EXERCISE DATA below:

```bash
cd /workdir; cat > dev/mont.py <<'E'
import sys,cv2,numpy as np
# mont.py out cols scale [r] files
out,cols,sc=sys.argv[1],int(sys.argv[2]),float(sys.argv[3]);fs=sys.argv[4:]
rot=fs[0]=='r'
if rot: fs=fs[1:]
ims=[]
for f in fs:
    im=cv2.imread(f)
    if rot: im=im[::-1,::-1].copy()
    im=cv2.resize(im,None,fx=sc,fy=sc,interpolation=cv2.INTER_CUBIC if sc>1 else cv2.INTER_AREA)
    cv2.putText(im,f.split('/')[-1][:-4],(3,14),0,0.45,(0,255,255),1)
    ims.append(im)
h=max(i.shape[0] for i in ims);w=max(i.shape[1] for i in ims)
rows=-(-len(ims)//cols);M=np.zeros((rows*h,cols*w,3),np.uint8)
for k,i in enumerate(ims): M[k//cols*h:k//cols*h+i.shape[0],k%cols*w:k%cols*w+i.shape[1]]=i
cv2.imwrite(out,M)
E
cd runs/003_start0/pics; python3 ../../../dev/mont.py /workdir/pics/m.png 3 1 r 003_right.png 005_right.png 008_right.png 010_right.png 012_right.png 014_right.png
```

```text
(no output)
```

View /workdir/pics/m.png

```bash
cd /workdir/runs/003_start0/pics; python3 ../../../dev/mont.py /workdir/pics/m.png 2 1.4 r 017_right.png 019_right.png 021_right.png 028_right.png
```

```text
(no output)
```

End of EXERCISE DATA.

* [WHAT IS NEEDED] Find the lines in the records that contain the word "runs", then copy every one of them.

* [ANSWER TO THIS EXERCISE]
cd runs/003_start0/pics; python3 ../../../dev/mont.py /workdir/pics/m.png 3 1 r 003_right.png 005_right.png 008_right.png 010_right.png 012_right.png 014_right.png
cd /workdir/runs/003_start0/pics; python3 ../../../dev/mont.py /workdir/pics/m.png 2 1.4 r 017_right.png 019_right.png 021_right.png 028_right.png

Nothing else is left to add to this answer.